Bill Kristol is a bright guy and edits an often sprightly magazine, but lives in a political fantasyland and loves to share his fantasies with the rest of us. He’s been in something of a funk since the Iraqi adventure he urged on the Bush Administration went bad and positively beside himself since Mr. Trump moved into the Oval Office. Of Mr. Trump’s many shortcomings is his failure to appreciate the need to risk everything to remake the world in the American image. Mr. Kristol and his neo-conservative sidekicks like New York Times columnist David Brooks spent years promoting their view of “American Greatness” which differs greatly from Mr. Trump’s desire to “Make America Great Again.” Mr. Kristol argues that the greatness of a nation depends on its leadership on the world stage rather than on conditions at home. When the Cold War ended, he vociferously argued for a new “crusade” in which the nation could engage, he got one … in Afghanistan and Iraq and we all know how that’s gone.
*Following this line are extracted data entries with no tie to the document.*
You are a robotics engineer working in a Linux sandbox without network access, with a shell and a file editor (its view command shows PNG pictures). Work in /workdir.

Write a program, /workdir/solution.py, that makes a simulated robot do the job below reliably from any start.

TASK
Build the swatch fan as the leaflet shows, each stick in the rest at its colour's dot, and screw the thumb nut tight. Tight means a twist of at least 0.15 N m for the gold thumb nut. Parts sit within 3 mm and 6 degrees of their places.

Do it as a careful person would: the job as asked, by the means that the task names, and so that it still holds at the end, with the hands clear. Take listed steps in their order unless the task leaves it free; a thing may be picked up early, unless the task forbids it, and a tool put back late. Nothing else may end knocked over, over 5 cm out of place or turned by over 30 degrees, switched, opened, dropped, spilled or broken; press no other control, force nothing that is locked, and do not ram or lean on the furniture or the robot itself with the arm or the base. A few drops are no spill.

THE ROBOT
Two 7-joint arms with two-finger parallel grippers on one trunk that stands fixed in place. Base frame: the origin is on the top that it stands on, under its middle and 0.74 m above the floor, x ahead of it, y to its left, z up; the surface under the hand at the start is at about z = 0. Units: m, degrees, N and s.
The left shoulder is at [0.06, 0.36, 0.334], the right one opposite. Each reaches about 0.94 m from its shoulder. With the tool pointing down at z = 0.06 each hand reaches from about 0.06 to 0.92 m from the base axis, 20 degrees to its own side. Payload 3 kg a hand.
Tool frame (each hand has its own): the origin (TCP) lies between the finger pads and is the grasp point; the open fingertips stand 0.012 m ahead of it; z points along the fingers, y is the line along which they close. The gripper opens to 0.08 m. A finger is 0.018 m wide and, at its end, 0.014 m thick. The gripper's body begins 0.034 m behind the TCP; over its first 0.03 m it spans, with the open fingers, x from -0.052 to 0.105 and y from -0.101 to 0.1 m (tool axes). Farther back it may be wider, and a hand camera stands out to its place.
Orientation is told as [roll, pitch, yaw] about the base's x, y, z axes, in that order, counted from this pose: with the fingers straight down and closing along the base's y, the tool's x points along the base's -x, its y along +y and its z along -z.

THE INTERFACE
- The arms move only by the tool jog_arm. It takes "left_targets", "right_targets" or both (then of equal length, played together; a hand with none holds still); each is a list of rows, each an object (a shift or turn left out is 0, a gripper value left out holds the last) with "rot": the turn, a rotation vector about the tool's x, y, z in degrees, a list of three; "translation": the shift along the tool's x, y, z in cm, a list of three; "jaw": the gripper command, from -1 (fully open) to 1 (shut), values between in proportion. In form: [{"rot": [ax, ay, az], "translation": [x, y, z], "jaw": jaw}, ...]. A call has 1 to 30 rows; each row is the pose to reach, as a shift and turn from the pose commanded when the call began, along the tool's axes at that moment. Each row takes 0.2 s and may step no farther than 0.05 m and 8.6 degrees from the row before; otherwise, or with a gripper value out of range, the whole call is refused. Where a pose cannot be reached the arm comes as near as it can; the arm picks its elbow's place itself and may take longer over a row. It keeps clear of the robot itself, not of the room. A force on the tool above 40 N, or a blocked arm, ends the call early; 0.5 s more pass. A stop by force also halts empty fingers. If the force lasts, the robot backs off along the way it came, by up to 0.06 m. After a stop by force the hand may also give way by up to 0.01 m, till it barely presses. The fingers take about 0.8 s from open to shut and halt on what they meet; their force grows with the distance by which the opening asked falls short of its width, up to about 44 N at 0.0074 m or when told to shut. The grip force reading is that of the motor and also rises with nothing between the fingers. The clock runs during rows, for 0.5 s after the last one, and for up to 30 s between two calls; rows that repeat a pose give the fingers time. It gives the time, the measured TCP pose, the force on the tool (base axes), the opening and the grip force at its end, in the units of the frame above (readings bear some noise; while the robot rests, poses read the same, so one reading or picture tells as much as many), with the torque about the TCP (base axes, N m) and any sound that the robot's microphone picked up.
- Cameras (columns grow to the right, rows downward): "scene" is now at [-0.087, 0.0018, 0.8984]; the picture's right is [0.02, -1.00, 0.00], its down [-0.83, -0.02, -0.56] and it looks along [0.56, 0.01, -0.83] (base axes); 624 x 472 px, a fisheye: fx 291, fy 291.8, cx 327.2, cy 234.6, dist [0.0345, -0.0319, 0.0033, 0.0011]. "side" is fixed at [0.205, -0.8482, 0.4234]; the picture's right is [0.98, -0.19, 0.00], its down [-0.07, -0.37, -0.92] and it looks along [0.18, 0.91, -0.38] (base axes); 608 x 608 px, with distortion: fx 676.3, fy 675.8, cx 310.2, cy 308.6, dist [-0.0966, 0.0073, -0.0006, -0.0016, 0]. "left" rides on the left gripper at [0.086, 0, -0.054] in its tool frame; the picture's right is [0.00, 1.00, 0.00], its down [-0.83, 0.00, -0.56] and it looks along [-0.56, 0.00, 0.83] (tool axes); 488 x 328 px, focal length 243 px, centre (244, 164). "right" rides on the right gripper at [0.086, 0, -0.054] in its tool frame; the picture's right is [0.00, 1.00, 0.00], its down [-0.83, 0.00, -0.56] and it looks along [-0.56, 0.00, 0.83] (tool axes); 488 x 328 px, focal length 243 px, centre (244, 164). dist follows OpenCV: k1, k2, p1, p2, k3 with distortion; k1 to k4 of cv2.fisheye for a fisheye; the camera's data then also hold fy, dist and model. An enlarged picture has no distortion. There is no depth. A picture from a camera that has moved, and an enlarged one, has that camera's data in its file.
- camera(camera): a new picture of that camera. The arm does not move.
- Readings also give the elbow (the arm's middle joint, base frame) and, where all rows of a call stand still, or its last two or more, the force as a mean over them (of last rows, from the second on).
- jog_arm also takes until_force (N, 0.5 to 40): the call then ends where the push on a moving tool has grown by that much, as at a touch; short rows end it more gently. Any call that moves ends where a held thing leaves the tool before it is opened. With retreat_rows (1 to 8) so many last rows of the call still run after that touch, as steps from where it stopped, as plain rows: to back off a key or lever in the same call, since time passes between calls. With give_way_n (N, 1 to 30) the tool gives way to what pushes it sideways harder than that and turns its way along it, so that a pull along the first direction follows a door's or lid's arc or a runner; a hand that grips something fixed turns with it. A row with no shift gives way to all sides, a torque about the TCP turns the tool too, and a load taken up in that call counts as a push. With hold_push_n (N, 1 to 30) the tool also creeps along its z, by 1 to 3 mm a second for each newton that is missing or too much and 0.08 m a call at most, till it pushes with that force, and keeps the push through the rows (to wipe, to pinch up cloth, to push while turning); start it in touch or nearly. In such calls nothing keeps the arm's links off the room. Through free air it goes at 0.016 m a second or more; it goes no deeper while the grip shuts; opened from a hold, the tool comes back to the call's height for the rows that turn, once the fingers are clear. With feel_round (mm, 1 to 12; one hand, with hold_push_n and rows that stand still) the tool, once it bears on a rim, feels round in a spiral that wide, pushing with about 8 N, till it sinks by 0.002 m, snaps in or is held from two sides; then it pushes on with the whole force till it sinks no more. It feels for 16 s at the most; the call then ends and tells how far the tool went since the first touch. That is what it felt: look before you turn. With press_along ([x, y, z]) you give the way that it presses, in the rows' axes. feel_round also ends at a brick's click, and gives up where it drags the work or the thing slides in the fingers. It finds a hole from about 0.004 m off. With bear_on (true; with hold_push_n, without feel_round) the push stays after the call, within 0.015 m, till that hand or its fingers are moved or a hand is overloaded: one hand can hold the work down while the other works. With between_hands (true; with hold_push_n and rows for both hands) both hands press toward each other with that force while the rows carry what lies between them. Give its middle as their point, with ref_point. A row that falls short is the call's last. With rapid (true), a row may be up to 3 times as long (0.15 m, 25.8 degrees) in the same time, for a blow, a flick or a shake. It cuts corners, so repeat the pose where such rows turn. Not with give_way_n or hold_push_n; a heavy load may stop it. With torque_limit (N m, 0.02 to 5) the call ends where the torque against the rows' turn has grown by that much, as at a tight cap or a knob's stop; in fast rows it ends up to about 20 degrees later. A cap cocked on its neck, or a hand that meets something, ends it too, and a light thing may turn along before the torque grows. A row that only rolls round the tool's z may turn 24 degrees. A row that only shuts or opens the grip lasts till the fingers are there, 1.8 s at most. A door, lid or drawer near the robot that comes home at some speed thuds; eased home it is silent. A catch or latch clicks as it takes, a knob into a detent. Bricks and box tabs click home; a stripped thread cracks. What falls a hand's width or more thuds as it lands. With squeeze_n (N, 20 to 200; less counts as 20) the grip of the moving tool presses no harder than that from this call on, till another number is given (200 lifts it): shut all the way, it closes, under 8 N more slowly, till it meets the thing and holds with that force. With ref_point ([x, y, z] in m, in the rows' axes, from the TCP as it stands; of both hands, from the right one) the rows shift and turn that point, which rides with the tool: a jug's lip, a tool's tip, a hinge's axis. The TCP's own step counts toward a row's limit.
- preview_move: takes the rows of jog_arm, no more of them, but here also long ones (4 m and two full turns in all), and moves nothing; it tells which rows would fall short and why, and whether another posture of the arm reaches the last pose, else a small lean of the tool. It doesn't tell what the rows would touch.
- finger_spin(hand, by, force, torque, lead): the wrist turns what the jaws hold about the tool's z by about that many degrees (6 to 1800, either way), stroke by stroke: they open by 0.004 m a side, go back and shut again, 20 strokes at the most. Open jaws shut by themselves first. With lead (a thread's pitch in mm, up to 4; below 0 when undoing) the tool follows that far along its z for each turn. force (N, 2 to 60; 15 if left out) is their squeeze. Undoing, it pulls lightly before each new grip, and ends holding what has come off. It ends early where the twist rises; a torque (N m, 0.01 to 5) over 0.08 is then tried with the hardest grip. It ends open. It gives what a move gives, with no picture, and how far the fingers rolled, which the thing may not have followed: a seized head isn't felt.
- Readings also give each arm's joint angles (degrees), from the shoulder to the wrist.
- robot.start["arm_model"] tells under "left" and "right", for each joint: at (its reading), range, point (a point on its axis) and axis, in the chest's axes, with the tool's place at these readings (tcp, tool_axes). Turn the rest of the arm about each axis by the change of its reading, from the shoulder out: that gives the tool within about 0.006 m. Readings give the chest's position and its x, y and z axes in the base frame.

Mr. Trump is all about what goes on here at home. He cares more about how Americans earn their livings and raise their families than in turning foreign nations into little Americas. And when he talks about rebuilding infrastructure he’s more likely to be talking about bridges in the Midwest than in Iraq and Afghanistan. That focus on improving the lives of those Mr. Kristol and his friends see more as recruits for the next great foreign adventure than as people may be why Mr. Trump rather than one of their own is sitting in the White House today.

Oprah Winfrey is a bright and successful lady. She may or may not be interested in pushing all her chips to the center of the table on a bet that she can be elected president, but she didn’t get to where she is by being what Mr. Kristol projects her to be.